Какие-то тени мелькают вдоль заборов, торопливо перебегают перекресток, скрываются в подворотнях. Где-то там, за закрытыми ставнями, шевелится, ворочается жизнь, но ни громкий голос, ни песни, ни плач не пробиваются сквозь щели. Даже дым из печей — тощий и бледный: может быть, оттого, что топить нечем; может быть, оттого, что варить нечего. Дымок подымается, дрожит в небе и тает быстро и пугливо.

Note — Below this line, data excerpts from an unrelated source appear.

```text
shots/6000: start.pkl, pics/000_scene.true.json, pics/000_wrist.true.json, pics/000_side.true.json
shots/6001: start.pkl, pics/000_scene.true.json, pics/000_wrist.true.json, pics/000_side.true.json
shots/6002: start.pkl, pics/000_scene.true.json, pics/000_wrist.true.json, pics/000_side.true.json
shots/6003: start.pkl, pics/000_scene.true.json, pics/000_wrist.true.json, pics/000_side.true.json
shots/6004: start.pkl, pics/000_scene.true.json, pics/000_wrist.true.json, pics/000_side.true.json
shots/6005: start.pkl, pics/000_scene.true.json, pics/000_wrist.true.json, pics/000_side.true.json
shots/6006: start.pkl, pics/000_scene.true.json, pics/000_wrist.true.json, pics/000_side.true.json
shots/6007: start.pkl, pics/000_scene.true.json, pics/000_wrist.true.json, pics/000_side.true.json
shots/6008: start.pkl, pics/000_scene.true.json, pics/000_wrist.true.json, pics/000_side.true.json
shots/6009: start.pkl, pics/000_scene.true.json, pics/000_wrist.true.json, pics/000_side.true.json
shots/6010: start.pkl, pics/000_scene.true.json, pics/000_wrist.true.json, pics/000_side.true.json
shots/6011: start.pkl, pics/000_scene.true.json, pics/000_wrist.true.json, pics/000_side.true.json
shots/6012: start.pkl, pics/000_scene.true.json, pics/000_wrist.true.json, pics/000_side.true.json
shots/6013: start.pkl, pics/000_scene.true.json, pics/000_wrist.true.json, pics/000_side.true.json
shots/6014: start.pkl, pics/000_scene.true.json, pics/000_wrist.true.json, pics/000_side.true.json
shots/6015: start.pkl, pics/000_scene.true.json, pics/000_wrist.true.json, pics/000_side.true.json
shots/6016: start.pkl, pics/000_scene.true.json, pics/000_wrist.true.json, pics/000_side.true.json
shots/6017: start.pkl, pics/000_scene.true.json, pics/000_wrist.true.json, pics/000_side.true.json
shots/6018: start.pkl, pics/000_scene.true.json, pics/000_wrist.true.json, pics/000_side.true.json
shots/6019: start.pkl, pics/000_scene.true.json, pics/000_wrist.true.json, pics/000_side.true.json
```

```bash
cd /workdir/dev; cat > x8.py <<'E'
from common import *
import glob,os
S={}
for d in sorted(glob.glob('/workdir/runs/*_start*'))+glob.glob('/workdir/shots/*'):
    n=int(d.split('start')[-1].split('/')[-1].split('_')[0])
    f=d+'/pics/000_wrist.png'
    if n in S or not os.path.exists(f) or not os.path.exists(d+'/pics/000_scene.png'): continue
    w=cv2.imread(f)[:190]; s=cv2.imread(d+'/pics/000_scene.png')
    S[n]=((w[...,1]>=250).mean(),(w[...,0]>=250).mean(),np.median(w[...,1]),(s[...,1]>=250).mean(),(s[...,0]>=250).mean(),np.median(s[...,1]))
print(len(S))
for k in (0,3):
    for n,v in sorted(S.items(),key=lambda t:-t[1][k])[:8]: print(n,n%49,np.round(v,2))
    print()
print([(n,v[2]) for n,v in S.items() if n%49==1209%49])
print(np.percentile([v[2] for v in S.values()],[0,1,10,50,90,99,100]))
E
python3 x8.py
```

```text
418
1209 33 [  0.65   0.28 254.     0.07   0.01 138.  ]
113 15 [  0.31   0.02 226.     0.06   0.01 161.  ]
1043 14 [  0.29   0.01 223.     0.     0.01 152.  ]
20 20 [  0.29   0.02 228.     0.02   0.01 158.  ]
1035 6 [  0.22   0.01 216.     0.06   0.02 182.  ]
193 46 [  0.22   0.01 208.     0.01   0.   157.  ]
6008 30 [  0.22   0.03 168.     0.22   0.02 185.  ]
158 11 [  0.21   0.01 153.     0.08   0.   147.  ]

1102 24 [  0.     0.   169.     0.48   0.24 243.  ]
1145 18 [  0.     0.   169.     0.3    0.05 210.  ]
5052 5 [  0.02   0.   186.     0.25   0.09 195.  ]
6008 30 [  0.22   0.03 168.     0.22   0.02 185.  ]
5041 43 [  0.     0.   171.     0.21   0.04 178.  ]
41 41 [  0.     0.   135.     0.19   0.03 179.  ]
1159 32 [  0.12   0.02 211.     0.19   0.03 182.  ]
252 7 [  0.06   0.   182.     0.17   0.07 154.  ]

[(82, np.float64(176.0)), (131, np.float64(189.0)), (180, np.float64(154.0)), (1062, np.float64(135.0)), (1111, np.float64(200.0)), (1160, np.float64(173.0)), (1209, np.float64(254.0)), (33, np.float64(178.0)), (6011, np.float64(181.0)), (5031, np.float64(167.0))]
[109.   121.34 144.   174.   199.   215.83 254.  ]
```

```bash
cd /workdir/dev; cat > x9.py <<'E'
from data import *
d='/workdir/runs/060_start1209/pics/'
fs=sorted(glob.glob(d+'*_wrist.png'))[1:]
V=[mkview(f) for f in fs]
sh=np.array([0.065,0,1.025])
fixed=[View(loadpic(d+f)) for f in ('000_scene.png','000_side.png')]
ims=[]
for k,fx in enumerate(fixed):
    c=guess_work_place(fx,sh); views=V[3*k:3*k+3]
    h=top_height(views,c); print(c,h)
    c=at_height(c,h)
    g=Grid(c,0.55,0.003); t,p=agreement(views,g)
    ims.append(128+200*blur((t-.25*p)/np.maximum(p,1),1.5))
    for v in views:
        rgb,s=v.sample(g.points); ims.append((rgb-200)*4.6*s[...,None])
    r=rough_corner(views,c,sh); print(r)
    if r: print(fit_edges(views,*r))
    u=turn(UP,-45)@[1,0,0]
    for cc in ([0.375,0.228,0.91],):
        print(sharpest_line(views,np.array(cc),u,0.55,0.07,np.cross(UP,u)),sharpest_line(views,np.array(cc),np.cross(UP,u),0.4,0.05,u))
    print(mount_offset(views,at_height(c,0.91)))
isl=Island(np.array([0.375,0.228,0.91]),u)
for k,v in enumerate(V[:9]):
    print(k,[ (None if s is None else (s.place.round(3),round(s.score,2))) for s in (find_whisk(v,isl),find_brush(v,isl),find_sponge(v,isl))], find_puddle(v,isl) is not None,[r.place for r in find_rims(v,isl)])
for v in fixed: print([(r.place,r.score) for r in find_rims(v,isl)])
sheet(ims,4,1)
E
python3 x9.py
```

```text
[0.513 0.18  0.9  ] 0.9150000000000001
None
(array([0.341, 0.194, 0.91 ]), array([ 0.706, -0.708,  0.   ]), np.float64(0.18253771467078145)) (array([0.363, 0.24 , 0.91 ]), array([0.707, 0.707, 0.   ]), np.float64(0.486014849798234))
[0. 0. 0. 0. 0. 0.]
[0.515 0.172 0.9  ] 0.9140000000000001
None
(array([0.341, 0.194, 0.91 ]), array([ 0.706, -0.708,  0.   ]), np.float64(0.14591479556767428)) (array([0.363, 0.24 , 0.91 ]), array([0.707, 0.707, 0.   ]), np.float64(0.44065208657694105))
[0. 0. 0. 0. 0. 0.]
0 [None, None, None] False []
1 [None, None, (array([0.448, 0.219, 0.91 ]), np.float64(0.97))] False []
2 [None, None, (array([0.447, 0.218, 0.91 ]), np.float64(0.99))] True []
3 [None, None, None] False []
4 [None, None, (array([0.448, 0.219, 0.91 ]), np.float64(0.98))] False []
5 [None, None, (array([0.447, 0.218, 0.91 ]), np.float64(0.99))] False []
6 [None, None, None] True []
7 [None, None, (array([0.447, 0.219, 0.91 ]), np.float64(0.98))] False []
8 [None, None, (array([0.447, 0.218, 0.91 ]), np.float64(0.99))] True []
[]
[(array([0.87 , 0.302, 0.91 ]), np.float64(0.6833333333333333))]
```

Мимо Тараса пробежало несколько знакомых, он окликнул их почему-то шепотом, — словно и на него уже действовала настороженная тоскливая тишина улиц, и он уже говорил шепотом в своем родном городе, — они не услышали его и не обернулись. У людей появилось какое-то странное движение шеей, такого и не было никогда: быстрое, испуганное от привычки озираться. Люди боялись встреч.
Подле пепелища городского театра Тарас лицом к лицу столкнулся с доктором Фишманом, лечившим всех его детей и внуков. Тарас по привычке снял картуз, чтобы, как всегда, поздороваться, но увидел на рукаве Фишмана желтую повязку с черной шестиугольной звездой — клеймо еврея — и поклонился низко-низко, как не кланялся никогда.
Этот поклон испугал врача. Он отпрянул в сторону и инстинктивно закрылся рукой. Тарас молча стоял перед ним.
— Это вы мне... мне поклонились? — шепотом спросил, наконец, врач.
— Вам, Арон Давыдович, — ответил Тарас. — Вам и мукам вашим.
— А... да... да... — растерянно пробормотал Фишман. — Здравствуйте... Моё почтение... Как поживаете? Я — ничего себе... — Но что-то сдавило вдруг его горло, он взмахнул руками и вскрикнул: — Спасибо вам, человек! — и побежал прочь не оглядываясь.
Тарас долго смотрел ему вслед. На пустынной улице все маячила согбенная спина врача, подпрыгивала и дергалась... А вокруг, как всегда: крыши и трубы, крыши и трубы; те же дома под железом и черепицей; и улицы, падающие с окраин вниз, в центр, и акации в городском саду. И так же, как всегда, в назначенную пору летит с тополей веселый и легкий пух, кружится над улицами и падает на крыши, как снег.
«Куда же тебе еще пойти, Тарас? На что тебе еще поглядеть? Не довольно ли видел?» Но он все шел да шел по мертвым, распятым улицам города, из которого вырвали веселую живую душу. Вырвали и растоптали. И нет ее, ничего нет, — город глухонемых и нищих.
Один Тарас идет, и громкий стук его палки о камни тротуара будит и скликает воспоминания. Они, как эхо, слетаются к нему со всех сторон, от каждого камня, от каждого дома, с каждого перекрестка. Здесь он родился. Здесь женился. Здесь состарился. Бывало, здесь, на площади, шумели горячие митинги. Клим говорил, потрясая рукой. Пархоменко уходил отсюда в бессмертие. Комсомольцы пели «Паровоз» и делали паровозы. И день и ночь висели над городом веселый звон железа, и песня за рекой, и детский смех в саду.
Нынче все стихло: задавили песню, расстреляли смех. Воспоминания — единственно живое, что оставалось здесь.